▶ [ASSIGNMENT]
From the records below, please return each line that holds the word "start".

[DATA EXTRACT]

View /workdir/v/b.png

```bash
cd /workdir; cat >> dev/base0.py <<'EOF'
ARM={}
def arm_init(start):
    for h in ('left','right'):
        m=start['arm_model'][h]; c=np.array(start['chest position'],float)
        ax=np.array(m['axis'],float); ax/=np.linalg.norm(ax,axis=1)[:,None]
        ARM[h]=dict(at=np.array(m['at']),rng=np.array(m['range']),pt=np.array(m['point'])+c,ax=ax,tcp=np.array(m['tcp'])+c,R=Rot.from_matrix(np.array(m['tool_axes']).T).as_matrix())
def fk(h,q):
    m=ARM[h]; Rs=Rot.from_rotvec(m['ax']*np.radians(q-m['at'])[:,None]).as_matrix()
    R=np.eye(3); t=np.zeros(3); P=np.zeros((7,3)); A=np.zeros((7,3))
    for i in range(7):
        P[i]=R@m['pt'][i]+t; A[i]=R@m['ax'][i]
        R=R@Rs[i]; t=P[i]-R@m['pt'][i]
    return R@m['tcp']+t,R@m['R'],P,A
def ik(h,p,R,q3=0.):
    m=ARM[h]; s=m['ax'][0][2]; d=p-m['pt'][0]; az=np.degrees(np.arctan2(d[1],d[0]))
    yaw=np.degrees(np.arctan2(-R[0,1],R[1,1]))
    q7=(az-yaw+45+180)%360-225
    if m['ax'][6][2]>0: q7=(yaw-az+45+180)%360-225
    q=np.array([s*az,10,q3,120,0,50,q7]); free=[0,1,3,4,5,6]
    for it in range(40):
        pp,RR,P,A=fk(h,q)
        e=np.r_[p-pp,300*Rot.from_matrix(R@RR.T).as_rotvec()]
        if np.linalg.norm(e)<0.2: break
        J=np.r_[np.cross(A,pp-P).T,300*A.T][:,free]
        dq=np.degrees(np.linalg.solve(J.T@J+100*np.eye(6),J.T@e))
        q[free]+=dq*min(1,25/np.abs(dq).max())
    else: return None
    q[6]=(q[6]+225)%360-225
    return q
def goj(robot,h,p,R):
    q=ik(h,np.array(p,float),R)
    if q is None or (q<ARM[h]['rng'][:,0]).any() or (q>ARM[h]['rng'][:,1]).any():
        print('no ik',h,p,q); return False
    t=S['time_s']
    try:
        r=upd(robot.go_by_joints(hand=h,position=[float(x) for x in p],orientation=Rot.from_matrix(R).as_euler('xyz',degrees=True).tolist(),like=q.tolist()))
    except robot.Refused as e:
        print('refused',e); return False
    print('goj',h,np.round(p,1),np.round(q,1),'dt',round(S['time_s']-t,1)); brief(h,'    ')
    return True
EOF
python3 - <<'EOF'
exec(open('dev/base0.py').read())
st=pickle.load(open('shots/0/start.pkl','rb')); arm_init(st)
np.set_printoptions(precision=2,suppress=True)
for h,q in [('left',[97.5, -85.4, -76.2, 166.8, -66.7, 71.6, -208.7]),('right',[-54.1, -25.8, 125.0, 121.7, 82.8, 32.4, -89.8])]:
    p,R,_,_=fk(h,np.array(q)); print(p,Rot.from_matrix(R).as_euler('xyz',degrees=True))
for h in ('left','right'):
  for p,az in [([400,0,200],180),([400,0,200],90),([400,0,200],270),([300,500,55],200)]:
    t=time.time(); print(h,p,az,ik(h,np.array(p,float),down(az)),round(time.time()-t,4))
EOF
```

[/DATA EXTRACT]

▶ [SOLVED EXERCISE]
def arm_init(start):
        m=start['arm_model'][h]; c=np.array(start['chest position'],float)
st=pickle.load(open('shots/0/start.pkl','rb')); arm_init(st)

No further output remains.